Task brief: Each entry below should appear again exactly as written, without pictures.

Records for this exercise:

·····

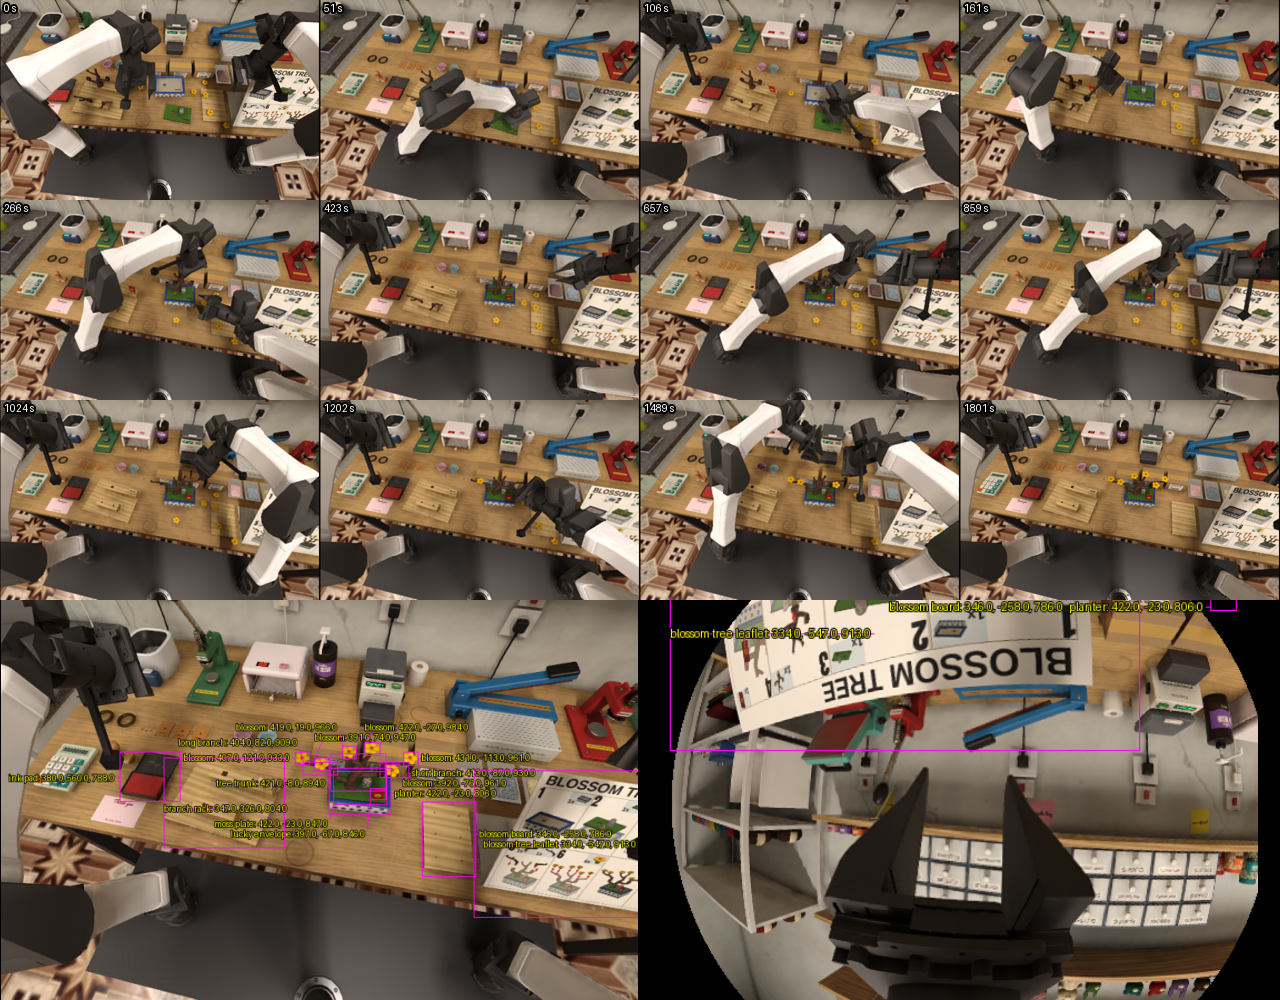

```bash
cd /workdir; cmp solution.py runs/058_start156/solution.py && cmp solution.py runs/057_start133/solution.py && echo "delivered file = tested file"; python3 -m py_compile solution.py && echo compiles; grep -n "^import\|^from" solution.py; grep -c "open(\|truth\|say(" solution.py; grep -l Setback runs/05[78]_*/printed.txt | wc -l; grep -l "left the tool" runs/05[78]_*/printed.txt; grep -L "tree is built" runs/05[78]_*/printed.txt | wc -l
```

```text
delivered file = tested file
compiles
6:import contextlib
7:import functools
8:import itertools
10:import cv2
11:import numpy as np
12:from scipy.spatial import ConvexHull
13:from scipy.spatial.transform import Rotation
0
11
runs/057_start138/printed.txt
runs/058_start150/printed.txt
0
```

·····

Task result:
```bash
cd /workdir; cmp solution.py runs/058_start156/solution.py && cmp solution.py runs/057_start133/solution.py && echo "delivered file = tested file"; python3 -m py_compile solution.py && echo compiles; grep -n "^import\|^from" solution.py; grep -c "open(\|truth\|say(" solution.py; grep -l Setback runs/05[78]_*/printed.txt | wc -l; grep -l "left the tool" runs/05[78]_*/printed.txt; grep -L "tree is built" runs/05[78]_*/printed.txt | wc -l
```

```text
delivered file = tested file
compiles
6:import contextlib
7:import functools
8:import itertools
10:import cv2
11:import numpy as np
12:from scipy.spatial import ConvexHull
13:from scipy.spatial.transform import Rotation
0
11
runs/057_start138/printed.txt
runs/058_start150/printed.txt
0
```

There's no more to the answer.